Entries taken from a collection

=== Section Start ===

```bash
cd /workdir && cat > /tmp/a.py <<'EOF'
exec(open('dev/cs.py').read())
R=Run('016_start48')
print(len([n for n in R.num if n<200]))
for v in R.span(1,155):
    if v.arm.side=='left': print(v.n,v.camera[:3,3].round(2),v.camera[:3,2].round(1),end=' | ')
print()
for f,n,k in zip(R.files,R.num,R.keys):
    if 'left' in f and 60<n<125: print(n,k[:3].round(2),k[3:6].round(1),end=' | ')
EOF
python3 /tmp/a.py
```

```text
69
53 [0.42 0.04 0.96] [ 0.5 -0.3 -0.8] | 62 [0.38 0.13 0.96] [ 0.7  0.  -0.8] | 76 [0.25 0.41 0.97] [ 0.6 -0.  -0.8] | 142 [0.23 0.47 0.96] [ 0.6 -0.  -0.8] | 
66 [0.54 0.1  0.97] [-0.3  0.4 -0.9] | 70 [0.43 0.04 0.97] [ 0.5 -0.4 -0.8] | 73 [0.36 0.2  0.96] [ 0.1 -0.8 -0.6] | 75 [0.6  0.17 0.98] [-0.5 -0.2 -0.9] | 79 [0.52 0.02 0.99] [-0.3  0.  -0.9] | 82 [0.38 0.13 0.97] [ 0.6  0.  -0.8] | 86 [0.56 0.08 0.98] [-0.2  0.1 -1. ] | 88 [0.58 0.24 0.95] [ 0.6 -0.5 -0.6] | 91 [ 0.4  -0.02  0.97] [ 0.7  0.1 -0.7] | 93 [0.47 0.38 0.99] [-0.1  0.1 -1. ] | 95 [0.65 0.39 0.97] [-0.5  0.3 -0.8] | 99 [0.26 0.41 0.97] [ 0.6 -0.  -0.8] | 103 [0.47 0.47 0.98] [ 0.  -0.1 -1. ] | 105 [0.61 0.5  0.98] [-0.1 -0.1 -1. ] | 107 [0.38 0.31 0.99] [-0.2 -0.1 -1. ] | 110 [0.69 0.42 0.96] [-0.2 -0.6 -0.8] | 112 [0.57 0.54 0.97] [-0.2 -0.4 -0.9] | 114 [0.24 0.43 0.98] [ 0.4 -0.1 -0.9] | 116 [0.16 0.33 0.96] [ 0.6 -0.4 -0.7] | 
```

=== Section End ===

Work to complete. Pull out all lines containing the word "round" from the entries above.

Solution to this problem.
    if v.arm.side=='left': print(v.n,v.camera[:3,3].round(2),v.camera[:3,2].round(1),end=' | ')
    if 'left' in f and 60<n<125: print(n,k[:3].round(2),k[3:6].round(1),end=' | ')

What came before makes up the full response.